There's a comfort that comes with logging into your banking app and seeing a healthy balance sitting there. It feels safe and reassuring, like your money is protected.
That's true, to a certain extent - but whilst your balance might not move, the value of that money is quietly shrinking.
Inflation (the rising cost of living) is the invisible hurdle that works against your savings. If inflation is 3% a year, £10,000 in your account today is equivalent to £7,400 in ten years' time. You haven't lost money on paper, but in real life… beyond the banking app, your money buys less.
That's the silent cost of keeping too much cash.
However, cash is still important. It plays a crucial role in certain financial plans. Specifically, your emergency fund which needs to be easily accessible in any case… and short-term goals. Think, money you'll need in the next couple of years. In these cases, cash absolutely is king. It's liquid, accessible and reliable.

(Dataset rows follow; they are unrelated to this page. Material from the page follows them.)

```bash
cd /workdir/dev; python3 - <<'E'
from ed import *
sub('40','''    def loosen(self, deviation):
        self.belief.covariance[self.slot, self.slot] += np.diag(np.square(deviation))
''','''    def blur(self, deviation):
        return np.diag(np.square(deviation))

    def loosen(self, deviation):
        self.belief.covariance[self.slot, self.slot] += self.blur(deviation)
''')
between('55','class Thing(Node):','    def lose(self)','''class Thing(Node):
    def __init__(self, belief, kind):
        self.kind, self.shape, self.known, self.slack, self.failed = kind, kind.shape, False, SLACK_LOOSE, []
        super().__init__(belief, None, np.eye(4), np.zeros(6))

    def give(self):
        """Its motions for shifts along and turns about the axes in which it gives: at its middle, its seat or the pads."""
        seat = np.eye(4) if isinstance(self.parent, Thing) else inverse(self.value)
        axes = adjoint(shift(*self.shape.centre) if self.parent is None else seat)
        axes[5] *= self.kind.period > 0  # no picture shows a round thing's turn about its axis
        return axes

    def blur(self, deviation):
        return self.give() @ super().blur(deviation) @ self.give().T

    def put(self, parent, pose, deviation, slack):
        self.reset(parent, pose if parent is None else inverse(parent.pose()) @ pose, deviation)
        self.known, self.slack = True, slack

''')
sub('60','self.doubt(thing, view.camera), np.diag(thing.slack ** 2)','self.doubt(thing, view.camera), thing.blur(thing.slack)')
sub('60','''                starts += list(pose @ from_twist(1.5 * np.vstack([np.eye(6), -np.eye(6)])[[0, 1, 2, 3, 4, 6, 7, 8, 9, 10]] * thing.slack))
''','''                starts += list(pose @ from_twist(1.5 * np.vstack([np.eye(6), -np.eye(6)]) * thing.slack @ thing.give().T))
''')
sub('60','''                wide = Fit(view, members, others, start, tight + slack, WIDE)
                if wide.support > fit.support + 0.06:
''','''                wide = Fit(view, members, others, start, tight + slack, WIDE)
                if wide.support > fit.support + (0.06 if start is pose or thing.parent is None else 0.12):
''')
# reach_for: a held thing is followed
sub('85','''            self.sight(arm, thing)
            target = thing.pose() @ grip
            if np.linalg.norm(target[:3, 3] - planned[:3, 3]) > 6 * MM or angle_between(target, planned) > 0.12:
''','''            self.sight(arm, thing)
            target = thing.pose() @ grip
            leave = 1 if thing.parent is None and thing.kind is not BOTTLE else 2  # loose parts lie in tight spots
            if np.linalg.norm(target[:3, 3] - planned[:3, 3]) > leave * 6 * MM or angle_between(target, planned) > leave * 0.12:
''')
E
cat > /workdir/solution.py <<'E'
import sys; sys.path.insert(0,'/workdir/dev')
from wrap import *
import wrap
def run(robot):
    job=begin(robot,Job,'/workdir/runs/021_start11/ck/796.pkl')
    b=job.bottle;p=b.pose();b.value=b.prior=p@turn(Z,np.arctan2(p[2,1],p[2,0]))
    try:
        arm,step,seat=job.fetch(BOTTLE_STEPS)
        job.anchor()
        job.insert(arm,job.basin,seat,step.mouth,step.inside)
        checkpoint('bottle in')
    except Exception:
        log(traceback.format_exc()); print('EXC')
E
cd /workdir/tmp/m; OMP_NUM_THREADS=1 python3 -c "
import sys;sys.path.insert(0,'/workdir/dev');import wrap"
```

The problem comes when all of your money is sitting in cash, often because it feels safer than investing. The reality is, this approach leaves your wealth exposed to inflation erosion.
It's the financial equivalent of storing items in your fridge for too long. They'll look fine for a while… but eventually they'll go stale and you can't do as much with it as you could before.
So, what should you be considering?
- Keep your emergency fund & short-term funds in cash - it still serves a purpose
- Consider your time horizons - money that you won't need for at least 5 years, could be working harder in investments
- When investing - start small if it feels intimidating
The idea is not to abandon cash, it's about balance. Your emergency fund keeps you safe today whilst your investments protect your future self.
As a reminder, with investing - Capital is at risk.